Because the fuel load was low - grasses were barely six-inches tall - I jumped over the serpentine lines of fire that coiled and recoiled across my study plot.

Fire, I discovered, killed cactus and mesquite, invaders of the overgrazed plains, and stimulated the growth of grasses, which lushly sprouted from underground rhizomes a day or two after the burn. Hawks and vultures arrived out of a cloudless blue sky and coyotes and gray fox out of bottomland cottonwoods, lured by the promise of barbecued rodents and lubber grasshoppers.
    
Wildfire is a preeminent and well-understood ingredient in the grasslands all over the world. Though less obvious and far less frequent, fire has also influenced the Northwoods.

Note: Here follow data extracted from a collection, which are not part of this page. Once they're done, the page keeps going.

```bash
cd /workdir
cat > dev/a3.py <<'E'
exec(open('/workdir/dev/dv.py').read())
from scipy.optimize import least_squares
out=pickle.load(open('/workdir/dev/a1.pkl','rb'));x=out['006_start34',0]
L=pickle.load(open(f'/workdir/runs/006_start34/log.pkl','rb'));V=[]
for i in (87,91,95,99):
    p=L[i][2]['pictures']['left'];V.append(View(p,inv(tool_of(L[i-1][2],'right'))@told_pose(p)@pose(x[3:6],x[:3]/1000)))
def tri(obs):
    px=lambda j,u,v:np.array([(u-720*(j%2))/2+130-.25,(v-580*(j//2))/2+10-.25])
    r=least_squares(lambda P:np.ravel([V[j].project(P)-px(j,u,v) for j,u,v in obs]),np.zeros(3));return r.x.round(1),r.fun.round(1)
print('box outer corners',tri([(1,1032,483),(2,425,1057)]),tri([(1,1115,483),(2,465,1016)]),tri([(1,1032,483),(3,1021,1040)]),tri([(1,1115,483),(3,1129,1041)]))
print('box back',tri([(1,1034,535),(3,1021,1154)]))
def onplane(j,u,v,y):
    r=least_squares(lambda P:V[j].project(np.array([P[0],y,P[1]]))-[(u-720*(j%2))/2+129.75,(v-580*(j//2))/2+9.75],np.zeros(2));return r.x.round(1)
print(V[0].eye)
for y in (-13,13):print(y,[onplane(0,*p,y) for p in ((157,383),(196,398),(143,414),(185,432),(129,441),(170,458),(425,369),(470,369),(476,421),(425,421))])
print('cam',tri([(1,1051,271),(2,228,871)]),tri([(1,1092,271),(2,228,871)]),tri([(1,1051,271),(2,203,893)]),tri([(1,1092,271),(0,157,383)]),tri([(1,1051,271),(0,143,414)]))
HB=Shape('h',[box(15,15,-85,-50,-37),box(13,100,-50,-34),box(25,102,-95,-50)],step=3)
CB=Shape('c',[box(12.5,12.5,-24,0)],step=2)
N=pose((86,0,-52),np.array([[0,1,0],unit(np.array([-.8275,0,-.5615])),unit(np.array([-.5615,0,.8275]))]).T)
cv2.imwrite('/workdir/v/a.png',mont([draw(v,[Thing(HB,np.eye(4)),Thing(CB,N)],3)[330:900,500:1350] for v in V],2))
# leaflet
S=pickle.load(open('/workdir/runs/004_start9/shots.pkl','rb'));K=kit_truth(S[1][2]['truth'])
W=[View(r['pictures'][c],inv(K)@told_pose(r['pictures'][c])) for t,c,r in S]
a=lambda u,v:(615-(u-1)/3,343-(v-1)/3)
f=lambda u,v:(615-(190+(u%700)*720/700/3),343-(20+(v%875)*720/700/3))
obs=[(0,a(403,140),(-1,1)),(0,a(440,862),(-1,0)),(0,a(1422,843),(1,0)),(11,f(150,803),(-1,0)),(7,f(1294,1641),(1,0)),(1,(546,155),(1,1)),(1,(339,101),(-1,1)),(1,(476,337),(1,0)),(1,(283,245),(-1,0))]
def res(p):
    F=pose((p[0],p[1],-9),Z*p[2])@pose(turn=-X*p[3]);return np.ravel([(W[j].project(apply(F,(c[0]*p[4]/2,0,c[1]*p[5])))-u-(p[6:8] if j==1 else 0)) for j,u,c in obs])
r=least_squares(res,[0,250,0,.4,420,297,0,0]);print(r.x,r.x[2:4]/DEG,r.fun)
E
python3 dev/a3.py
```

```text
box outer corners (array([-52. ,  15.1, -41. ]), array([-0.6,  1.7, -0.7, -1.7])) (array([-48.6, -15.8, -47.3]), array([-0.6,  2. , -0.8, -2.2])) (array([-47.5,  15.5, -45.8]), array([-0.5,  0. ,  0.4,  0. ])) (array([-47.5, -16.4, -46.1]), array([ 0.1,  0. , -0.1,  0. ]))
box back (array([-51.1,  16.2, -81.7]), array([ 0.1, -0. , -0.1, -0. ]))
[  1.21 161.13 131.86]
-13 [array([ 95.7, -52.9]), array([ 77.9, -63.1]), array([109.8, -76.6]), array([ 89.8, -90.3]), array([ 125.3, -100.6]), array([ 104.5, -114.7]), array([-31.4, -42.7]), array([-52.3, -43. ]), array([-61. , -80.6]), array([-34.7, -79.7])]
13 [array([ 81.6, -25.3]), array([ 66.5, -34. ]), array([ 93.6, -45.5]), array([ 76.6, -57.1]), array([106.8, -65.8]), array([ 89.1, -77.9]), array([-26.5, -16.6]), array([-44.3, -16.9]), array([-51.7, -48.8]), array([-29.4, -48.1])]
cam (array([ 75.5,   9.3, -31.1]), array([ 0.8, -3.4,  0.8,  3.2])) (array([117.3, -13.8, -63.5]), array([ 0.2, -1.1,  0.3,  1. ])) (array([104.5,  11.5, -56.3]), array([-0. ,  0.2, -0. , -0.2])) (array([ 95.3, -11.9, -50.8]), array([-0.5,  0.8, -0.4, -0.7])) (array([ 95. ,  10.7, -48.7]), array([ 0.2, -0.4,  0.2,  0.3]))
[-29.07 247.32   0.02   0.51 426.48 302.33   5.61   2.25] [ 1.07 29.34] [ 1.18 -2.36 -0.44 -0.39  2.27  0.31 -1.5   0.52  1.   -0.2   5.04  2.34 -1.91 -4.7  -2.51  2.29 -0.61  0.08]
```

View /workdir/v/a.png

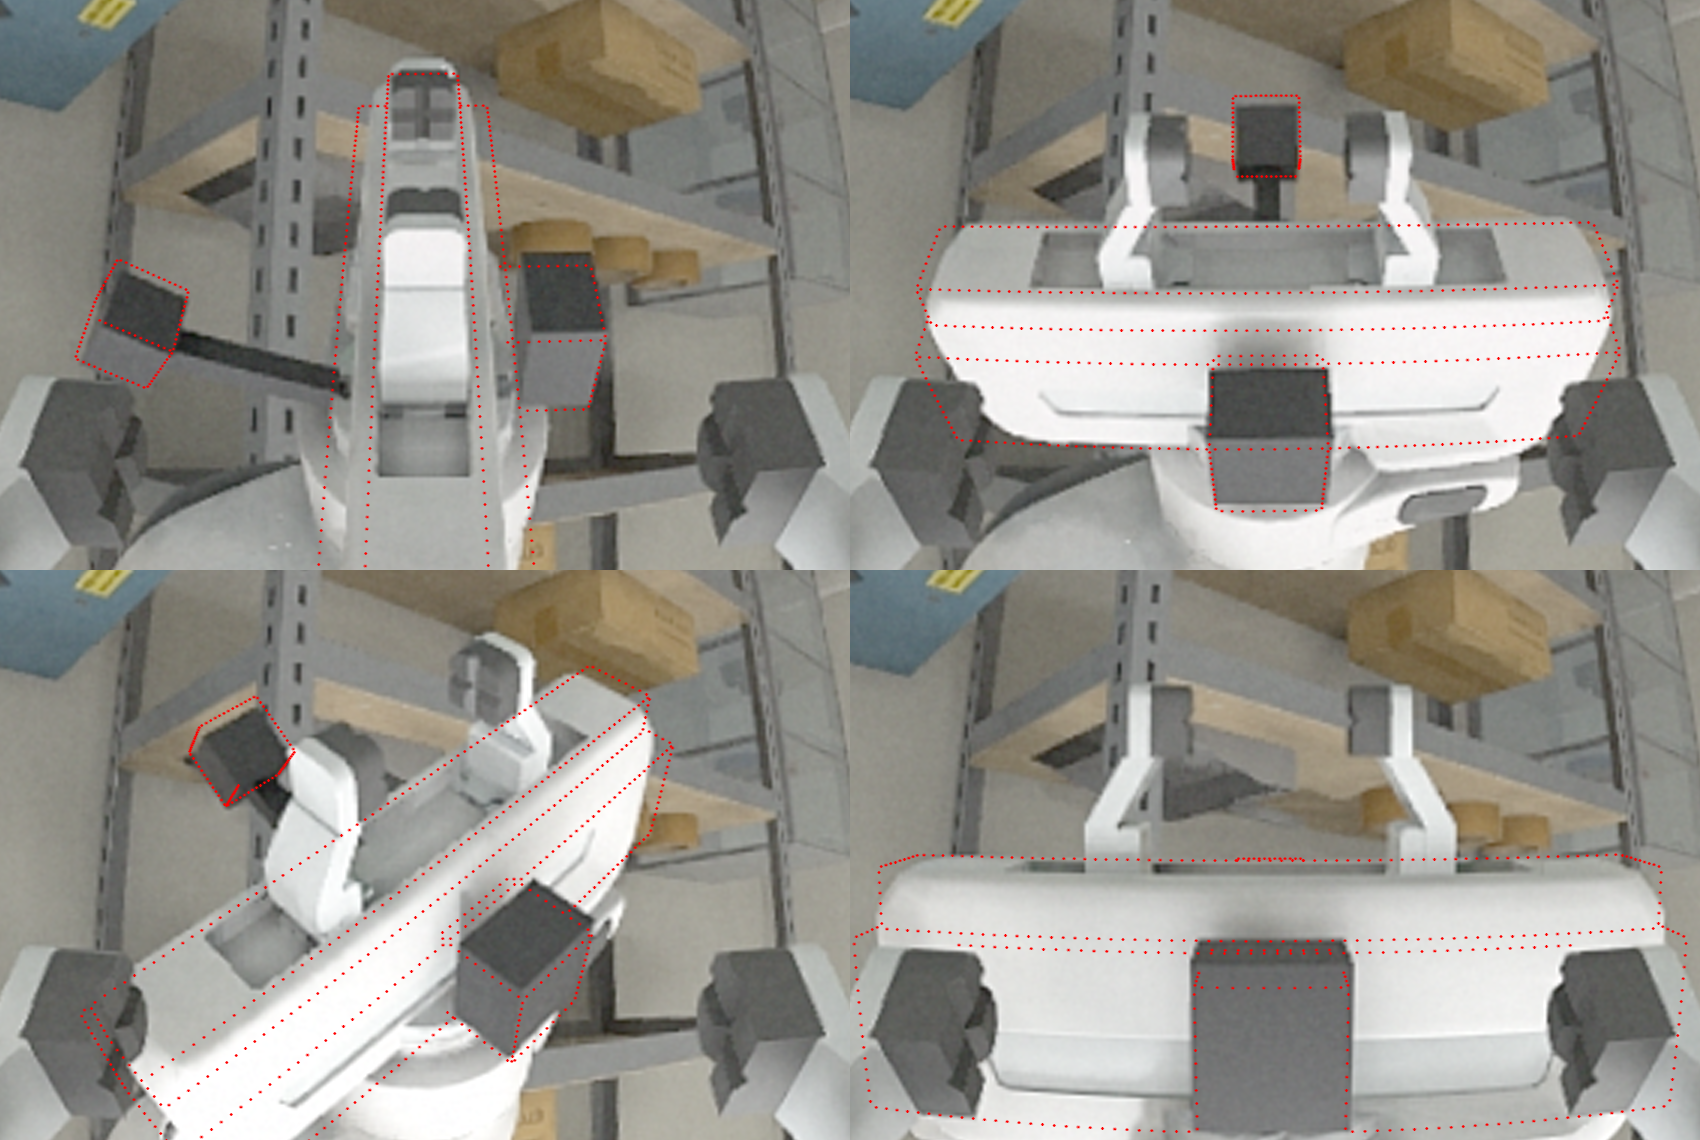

Seven o'clock Memorial Day morning, several hours before a schoolyard doubleheader, my neighbor Lynn called to see if our house or barn was burning. I stepped outside, smelled smoke, and noticed an acrid haze had transformed the air quality of Thetford Center to that of downtown Los Angeles. What I didn't know at the time was that I was smelling lightning fires 250 miles away. As a chunk of central Quebec smoldered I wandered around the neighborhood, sniffing.
    
Wildfire in the boreal forest reverses plant succession and prepares a mineral seedbed on the thin soil surface. In fact, jack pine, which grows throughout the Great Lakes and St. Lawrence drainage (barely reaching into Vermont) is fire-dependent. Most cones remain on the pine for several years, and fire, which melts the resinous bonding material that seals the cone, releases the seeds. According to my old fire ecology notes, a temperature of 122 degrees Fahrenheit will do it.  However, cones on the burning forest floor turn to ash.

Shortly after a fire, the airborne seeds and sprouts of aspen and balsam poplar reestablish these pioneer hardwoods and with them a litany of wildlife from moose to beaver to ruffed grouse that eat the bark, branches, leaves, and buds. Even Northwood old-growth species, like spruces and firs, have tiny wind-wafted seeds and soon reappear after a big burn. Fire favors blueberries, which flourish on the barren, sun-flooded ground, benefitting berry eaters: black bear, robin, thrushes, catbird, deer mouse, human - among many other species.

So, during Memorial Day doubleheader, when I stood in the third-base coach's box rubbing the blue-gray haze from my eyes, I wasn't giving the signal to steal second; I was thinking back to my days in graduate school, and to wildfire's importance as an author of North American biomes.